On the demise of his father, he became a member of the town council, there holding a seat for several years, and was a reeve in 1873, 1878 and 1879. For two years, prior to becoming a reeve a second time, he. was out of health; spent one winter in Florida, and a short time in Washington; became acquainted with President Grant and other U. S. government officials; visited most of the seaboard states, and completely recovered his health.
In politics he is a conservative; is president of the local association of his party, being its leading man in this part of the county of Hastings, and is a member of the United Empire Club of Ontario, a conservative political organization. He is Past Master of Lodge No. 38 of the Masonic Order, and his father before him was a prominent member of that fraternity. Mr. Francis was one of the delegates to present the farewell address of the municipalities of Ontario to Lord Dufferin at Quebec, September 5, 1878.
His religious connection is with the Church of England; for some years he was warden of St. George’s church, and is now a member of the Synod of Ontario. His moral standing, like his legal, is high.
His wife was Mercia Clarinda, youngest daughter of Col. Sheldon Hawley, who was an officer during the rebellion of 1837-38, and a prominent citizen of Trenton; married July 10, 1867. Mrs Francis accompanied her husband to Florida, and has traveled extensively in the United States.

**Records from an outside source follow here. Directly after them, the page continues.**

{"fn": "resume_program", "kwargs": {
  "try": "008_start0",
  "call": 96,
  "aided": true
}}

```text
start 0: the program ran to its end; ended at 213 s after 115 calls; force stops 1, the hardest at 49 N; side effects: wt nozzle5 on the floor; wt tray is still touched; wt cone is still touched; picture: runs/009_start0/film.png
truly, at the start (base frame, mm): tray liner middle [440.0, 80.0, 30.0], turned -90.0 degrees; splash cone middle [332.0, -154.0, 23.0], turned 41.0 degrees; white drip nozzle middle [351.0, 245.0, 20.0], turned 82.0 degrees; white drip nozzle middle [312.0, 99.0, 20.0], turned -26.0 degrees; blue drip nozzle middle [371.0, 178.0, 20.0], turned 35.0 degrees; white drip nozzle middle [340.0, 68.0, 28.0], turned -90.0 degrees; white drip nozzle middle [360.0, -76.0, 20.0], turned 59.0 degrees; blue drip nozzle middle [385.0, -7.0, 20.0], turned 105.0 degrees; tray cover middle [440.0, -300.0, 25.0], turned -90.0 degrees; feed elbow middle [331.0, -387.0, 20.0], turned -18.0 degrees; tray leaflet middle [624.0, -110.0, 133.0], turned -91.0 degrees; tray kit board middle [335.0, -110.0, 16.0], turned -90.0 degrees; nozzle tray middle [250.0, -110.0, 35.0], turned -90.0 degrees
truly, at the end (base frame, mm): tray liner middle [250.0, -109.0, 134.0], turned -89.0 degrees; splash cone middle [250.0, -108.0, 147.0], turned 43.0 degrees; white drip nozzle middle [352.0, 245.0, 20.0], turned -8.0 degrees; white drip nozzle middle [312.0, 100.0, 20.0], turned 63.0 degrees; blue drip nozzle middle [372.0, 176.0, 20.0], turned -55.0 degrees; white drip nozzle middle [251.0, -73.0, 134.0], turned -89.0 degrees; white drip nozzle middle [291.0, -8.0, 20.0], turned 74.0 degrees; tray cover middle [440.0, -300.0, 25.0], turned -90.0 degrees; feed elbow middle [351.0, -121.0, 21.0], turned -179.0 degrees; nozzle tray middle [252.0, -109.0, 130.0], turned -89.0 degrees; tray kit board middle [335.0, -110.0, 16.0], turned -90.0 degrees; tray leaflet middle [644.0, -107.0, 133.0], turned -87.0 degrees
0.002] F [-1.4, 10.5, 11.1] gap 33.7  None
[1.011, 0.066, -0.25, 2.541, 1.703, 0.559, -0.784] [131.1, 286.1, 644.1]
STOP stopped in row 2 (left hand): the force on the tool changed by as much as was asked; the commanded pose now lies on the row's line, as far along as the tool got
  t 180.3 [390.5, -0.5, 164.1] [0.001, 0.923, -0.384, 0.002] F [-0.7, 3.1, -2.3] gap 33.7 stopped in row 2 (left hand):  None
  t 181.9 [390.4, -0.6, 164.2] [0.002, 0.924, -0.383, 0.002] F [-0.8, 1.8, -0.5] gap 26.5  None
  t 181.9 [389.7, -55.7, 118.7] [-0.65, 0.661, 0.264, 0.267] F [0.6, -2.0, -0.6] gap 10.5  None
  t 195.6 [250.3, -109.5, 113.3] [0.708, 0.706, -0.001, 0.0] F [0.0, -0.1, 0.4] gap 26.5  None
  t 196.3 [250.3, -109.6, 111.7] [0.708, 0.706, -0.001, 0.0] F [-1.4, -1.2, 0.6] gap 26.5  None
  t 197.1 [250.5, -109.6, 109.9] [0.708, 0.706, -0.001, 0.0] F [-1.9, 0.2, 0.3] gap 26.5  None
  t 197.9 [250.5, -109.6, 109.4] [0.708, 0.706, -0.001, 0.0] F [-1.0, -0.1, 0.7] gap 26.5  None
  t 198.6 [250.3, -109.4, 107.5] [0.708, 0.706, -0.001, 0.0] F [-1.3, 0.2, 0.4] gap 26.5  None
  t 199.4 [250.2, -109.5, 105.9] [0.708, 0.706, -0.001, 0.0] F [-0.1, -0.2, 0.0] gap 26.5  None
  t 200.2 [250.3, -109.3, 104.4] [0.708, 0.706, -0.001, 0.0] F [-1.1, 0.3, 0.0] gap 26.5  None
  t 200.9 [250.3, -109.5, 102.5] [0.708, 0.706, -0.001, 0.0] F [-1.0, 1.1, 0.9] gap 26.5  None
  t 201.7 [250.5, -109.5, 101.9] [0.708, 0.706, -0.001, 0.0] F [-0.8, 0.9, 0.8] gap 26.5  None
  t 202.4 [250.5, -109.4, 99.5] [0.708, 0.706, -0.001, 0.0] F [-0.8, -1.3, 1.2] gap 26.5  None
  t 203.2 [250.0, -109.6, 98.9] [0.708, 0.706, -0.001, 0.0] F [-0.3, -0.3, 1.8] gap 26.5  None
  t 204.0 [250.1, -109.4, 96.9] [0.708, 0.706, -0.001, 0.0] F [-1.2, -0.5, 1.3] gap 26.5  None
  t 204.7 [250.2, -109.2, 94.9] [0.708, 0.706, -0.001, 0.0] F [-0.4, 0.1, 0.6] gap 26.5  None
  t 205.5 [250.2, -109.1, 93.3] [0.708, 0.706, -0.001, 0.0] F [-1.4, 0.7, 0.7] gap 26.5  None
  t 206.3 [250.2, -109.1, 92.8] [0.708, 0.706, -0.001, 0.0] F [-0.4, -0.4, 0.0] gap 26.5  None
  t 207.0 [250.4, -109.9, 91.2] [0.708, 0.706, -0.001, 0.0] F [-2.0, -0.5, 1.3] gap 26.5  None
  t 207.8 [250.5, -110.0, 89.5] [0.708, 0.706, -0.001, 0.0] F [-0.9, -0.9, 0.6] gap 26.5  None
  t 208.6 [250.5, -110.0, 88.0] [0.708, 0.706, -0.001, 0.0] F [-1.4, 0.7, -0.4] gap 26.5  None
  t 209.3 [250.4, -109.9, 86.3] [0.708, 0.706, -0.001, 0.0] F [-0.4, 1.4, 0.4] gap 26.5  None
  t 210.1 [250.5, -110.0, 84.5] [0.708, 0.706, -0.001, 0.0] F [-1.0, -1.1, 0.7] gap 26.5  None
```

Born when Trenton was a very small village, Mr. Francis has seen it gradually expand until it has between 3,000 and 4,000 inhabitants, with fine churches on either side of the Trent river, large school houses and commercial blocks, extensive manufactures, railroad connections with the east and west, and soon to have them to the north and south. Within eight miles from the mouth of the Trent, this stream, one of the largest in the Province, has a fall of 100 feet, with rapids all along the way, forming hydraulic privileges unsurpassed in these parts; and should Mr. Francis live a few more years, he will doubtless be called upon to aid in securing a city charter for his native town.